We kept it up for more than two hours. Sheila took her time, looking thoughtfully at every picture. When she stopped at one in particular, her eyes narrowed. "Who's that?"

She handed me the photograph. On the left was my mother in a semi-obscene yellow bikini, I'd say, newish, looking very curvy. She had her arm around a short man with a dark mustache and happy smile.

"King Hussein," I said.

"Pardon me?"

I nodded.

"As in the kingdom of Jordan?"

"Yep.
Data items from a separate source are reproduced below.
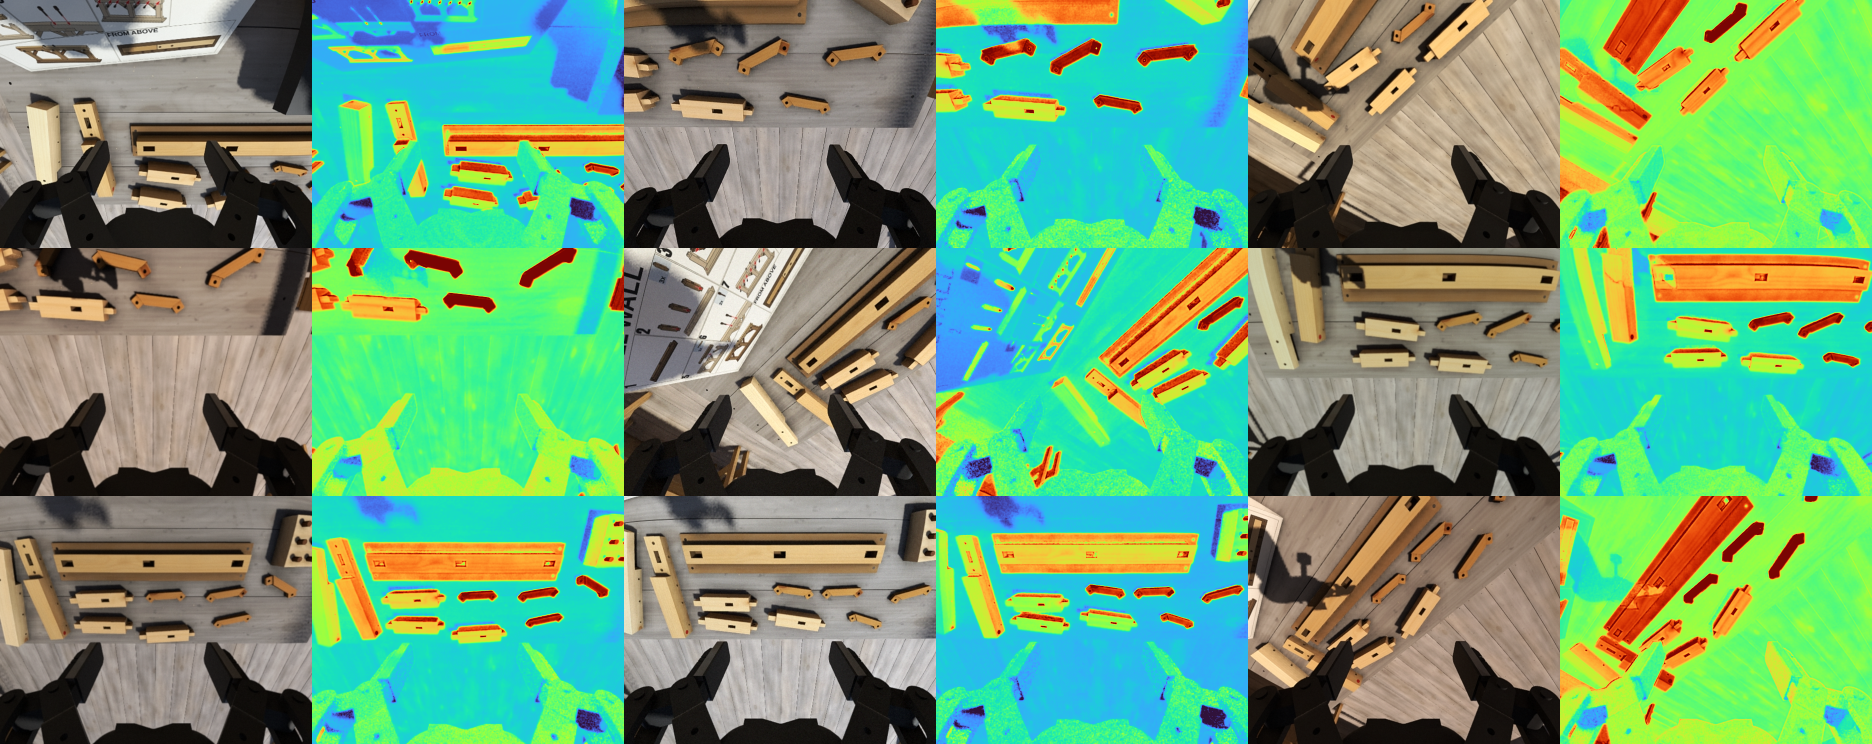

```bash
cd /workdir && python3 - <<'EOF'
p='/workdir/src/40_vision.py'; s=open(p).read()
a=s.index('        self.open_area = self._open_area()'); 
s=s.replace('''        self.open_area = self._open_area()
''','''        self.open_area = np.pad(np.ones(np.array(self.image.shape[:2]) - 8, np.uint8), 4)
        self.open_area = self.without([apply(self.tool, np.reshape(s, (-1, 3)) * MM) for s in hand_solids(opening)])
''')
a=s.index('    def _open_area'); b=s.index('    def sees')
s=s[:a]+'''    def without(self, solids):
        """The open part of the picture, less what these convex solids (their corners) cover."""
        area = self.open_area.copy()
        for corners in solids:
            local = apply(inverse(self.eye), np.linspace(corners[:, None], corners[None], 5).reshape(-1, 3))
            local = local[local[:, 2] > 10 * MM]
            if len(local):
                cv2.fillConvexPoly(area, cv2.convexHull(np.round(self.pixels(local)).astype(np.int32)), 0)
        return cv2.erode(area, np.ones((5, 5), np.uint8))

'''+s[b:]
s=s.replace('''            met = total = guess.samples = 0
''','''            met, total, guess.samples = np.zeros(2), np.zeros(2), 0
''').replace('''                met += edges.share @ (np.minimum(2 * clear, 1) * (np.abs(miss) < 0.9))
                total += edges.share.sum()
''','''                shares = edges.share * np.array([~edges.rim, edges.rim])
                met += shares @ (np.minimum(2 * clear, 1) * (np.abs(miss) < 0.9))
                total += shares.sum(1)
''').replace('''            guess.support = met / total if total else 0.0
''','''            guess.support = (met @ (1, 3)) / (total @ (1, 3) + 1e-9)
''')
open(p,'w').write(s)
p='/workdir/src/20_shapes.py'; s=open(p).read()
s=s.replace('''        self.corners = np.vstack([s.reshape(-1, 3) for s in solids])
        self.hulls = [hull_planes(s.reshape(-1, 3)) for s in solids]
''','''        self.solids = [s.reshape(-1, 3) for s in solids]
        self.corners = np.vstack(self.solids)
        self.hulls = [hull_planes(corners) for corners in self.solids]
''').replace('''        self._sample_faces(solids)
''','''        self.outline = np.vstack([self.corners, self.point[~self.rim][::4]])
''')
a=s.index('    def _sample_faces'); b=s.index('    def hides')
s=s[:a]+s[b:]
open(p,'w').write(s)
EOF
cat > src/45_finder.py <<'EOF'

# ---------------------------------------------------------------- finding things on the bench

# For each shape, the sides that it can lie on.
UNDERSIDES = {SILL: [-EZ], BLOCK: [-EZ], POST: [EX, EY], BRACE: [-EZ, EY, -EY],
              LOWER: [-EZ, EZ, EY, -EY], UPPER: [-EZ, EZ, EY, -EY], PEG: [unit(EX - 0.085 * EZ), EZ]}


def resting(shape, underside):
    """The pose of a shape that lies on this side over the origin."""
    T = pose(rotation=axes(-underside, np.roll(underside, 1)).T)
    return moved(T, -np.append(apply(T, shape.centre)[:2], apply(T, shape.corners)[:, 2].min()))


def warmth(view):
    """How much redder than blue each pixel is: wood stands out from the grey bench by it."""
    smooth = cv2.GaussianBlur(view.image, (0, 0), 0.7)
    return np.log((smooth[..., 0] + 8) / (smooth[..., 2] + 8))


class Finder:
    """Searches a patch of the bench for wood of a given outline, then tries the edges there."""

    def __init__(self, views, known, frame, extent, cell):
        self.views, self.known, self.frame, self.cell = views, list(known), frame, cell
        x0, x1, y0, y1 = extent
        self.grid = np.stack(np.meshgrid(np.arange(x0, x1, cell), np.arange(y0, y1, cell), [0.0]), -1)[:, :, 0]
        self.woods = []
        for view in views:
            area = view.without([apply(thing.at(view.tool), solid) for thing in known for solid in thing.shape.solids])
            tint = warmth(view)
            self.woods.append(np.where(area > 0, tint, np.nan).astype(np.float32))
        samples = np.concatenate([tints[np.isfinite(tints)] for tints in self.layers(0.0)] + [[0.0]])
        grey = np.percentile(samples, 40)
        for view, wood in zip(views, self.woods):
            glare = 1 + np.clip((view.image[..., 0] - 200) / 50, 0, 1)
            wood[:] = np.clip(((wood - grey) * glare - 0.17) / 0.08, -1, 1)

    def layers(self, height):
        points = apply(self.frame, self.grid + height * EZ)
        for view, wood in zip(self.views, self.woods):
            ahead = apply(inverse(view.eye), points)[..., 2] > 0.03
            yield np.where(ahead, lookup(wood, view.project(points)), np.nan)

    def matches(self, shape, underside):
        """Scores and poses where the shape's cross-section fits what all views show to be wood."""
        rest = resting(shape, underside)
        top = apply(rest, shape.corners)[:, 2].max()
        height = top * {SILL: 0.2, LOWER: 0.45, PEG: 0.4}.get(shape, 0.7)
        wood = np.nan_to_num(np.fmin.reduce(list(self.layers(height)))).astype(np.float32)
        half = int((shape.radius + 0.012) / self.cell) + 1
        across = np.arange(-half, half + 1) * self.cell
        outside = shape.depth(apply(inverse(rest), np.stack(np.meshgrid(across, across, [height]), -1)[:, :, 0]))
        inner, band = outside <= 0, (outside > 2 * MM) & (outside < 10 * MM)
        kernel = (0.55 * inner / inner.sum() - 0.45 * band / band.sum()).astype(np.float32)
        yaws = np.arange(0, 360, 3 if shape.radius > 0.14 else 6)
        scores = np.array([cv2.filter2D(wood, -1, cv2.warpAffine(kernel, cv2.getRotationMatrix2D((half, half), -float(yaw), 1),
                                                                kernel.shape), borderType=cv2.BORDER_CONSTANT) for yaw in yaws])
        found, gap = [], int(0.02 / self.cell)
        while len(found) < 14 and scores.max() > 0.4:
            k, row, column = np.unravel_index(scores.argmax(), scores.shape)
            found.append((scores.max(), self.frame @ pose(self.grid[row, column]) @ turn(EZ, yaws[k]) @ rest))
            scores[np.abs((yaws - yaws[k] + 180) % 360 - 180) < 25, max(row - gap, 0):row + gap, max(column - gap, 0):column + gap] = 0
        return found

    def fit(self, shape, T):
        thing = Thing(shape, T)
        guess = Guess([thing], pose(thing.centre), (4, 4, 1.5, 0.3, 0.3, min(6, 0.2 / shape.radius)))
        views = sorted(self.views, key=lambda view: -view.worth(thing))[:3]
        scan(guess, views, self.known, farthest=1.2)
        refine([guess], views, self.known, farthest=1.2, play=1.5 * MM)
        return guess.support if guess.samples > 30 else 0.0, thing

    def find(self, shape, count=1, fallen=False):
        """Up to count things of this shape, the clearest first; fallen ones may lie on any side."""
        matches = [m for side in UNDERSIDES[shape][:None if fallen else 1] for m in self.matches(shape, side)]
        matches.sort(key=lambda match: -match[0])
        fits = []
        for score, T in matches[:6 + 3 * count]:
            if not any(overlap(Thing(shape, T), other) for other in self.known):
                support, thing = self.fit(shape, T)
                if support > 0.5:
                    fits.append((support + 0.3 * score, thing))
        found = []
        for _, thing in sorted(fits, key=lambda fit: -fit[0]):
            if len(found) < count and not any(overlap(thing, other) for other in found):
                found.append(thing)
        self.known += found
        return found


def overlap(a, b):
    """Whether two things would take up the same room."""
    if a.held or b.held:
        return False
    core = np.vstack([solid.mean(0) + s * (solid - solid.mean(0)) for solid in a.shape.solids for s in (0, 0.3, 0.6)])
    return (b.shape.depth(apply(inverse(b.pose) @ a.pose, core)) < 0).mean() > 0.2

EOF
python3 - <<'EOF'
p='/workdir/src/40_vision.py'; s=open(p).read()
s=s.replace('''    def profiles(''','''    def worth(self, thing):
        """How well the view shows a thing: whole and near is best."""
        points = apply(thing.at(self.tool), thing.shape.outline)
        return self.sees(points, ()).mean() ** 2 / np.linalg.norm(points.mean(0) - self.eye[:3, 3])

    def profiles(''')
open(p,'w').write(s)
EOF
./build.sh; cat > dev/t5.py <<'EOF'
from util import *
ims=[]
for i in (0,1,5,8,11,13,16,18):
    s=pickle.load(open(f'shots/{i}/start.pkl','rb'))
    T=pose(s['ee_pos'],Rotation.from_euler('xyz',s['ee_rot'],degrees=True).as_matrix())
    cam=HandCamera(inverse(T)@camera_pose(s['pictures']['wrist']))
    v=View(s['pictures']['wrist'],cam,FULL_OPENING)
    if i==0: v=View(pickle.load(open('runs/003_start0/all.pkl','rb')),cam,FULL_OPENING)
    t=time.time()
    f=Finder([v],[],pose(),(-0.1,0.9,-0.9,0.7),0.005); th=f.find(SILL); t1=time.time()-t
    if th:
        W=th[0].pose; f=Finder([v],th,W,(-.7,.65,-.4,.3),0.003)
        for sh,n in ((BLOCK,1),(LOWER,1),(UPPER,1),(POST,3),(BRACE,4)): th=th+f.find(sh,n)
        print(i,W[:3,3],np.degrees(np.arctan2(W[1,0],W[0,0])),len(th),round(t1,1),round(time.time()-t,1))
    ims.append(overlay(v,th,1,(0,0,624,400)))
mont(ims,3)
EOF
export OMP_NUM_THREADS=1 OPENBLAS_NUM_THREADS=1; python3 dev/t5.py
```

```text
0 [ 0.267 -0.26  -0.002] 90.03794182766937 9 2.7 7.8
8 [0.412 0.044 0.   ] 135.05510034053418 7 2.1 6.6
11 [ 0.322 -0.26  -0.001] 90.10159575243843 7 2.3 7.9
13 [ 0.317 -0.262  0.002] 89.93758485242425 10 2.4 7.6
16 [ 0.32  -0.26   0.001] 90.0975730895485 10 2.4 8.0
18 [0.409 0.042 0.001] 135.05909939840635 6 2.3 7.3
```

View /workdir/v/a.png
Mom and Dad saw him at the Fontainebleau in Miami."

"And?"

"Mom asked him if he'd pose for a picture."

"You're kidding."

"There's the proof."

"Didn't he have guards or something?"

"I guess she didn't look armed."

Sheila laughed. I remember Mom telling me about the incident. Her posing with King Hussein, Dad's camera not working, his muttering under his breath, his trying to fix it, her glaring at him to hurry, the king standing patiently, his chief of security checking the camera, finding the problem, fixing it, handing it back to Dad.

My mom, Sunny.

"She was so lovely," Sheila said.

It's an awful cliche to say that a part of her died when they found Julie Miller's body, but the thing about cliches is that they're often dead-on. My mother's crackle quieted, smothered. After hearing about the murder, she never threw a tantrum or cried hysterically. I often wish she had. My volatile mother became frighteningly even. Her whole manner became flat, monotone passionless would be the best way to describe it which in someone like her was more agonizing to witness than the most bizarre histrionics.

The front doorbell rang. I looked out the bedroom window and saw the Eppes-Essen delivery van.